Марина грустно улыбнулась, вздохнула. Этот крепкий человек в белой рубашке, с неуклюже завязанным галстуком, с широкими грубыми ладонями смотрел своими серо-зелеными, слегка пьяноватыми глазами пристально и требовательно.
Марина невольно перевела взгляд на висящую над столом фотографию: два одинаковых лица с одинаковым выражением смотрели на нее, но как по-разному они смотрели! Одно — далекое, расплывчатое, сероватое, смотрело призрачно и равнодушно, другое — совсем близкое, живое, разгоряченное, с бисеринками пота на лбу упиралось своим упрямым взглядом в ее глаза и каждым мускулом ждало ответа.
— Ну я… — пробормотала Марина, — Я не знаю…

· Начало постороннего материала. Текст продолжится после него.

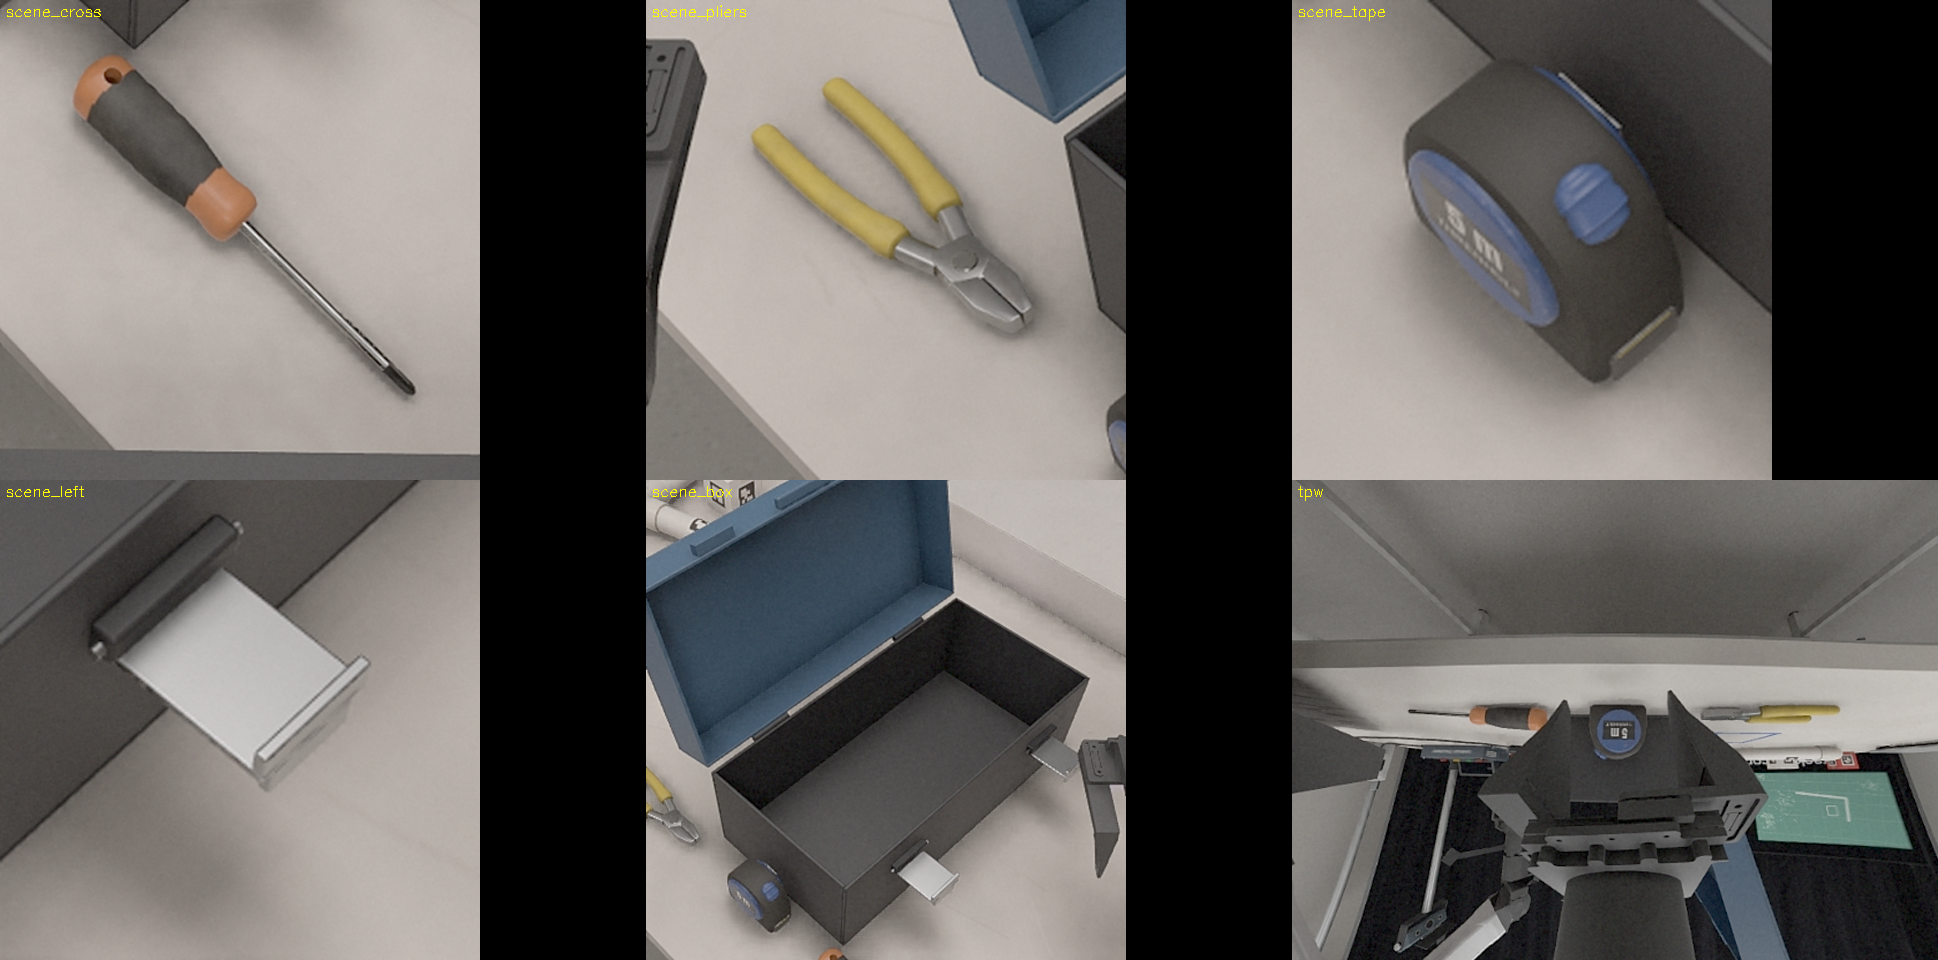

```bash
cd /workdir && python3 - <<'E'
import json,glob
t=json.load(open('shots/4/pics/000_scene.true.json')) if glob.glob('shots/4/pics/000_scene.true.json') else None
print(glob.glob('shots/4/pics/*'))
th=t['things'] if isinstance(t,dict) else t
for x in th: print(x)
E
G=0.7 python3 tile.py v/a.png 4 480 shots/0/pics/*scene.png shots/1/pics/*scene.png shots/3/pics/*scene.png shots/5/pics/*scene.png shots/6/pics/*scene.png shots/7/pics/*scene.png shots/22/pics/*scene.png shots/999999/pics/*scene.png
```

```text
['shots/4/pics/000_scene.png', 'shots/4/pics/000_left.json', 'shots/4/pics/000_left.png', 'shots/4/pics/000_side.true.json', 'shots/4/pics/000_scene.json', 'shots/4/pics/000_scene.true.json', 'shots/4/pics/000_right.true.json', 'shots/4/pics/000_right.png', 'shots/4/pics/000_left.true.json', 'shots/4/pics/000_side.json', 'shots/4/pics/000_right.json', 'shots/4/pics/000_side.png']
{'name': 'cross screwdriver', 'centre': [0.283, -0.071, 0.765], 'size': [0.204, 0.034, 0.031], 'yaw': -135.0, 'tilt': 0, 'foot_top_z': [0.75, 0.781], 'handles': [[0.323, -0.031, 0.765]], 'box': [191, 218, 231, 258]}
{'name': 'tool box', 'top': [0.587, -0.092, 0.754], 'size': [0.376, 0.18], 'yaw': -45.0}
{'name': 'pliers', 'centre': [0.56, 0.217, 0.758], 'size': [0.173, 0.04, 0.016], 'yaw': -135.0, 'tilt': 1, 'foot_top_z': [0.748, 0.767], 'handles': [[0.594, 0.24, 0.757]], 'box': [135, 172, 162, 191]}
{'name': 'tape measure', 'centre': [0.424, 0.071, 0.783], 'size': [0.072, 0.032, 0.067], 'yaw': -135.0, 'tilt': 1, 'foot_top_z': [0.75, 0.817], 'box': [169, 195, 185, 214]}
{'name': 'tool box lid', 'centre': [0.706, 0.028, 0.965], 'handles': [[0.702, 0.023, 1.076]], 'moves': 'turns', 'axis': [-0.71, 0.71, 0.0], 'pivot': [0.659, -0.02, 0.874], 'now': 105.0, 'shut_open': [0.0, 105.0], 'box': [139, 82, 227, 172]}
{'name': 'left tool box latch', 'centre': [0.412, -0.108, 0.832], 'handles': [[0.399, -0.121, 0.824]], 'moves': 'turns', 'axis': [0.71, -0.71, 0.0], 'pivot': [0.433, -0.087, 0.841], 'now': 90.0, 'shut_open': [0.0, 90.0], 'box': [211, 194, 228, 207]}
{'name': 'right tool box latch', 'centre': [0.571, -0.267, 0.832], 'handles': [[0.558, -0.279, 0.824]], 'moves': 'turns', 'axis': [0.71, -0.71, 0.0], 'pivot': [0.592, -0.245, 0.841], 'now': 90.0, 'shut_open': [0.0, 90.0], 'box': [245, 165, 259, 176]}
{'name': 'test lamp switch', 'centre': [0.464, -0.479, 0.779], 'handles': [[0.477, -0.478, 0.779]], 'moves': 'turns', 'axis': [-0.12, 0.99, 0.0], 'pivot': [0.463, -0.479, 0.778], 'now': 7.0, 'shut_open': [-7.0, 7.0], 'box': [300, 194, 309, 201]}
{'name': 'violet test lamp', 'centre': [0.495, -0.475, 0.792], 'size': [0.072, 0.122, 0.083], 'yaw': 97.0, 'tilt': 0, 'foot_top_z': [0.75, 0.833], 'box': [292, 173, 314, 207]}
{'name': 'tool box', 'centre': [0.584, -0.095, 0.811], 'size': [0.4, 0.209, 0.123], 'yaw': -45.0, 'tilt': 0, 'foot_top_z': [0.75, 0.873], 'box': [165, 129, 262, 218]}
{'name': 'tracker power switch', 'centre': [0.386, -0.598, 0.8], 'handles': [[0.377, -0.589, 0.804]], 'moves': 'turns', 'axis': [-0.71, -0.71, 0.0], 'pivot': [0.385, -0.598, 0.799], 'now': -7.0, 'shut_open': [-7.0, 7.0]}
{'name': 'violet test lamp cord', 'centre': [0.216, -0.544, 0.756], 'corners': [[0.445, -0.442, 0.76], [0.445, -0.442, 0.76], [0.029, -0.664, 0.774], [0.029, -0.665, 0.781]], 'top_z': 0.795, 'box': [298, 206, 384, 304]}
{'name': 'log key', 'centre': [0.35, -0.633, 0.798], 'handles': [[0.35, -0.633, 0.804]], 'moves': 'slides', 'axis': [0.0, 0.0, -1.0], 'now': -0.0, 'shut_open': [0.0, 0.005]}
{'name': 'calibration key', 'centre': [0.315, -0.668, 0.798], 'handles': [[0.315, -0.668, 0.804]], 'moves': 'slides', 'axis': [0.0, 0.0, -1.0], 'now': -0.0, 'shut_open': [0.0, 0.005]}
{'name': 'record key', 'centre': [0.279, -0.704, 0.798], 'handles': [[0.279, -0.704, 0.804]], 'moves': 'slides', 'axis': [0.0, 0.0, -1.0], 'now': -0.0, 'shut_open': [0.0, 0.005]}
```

Дальнее лицо смолчало, а у ближнего быстро задвигались упрямые губы:
— А я знаю! Знаю, что люблю! Любил, люблю и буду любить свой народ! Потому что другого народа мне не дано! И Родины другой не дано! Потому что родился здесь, рос, по траве по этой босиком бегал, голодал, мерз, радовался, терял, находил, — все здесь! И человеком стал здесь, и людей понимать научился. Понимать и любить. А вот они! — его палец метнулся в сторону картины. — Они не научились! Хоть и не такими уж дураками уродились! Ни любить, ни понимать! И были чужаками, за что и выперли их из страны к чертовой матери! Ты вот говоришь — правда, правдивая! В том-то и дело, что правда у каждого своя! Они не нашу писали, а свою, свою, западную! А у нас-то она совсем другая! Наша! Понимаешь?
Он сильнее приблизился, оперевшись руками о тахту:
— Понимаешь?
Марина инстинктивно подалась назад от этого яростного напора искренности и здоровья, но прохладная стена не пустила.
Его глаза были совсем близко.
Из них исходила какая-то испепеляющая горячая энергия, от которой, нет, не делалось жутко, наоборот, — Марину охватило чувство понимания, теплоты и участия, она вдруг прониклась симпатией к этому угловатому человеку, стремящемуся во что бы то ни стало поделиться собой, переубедить ее.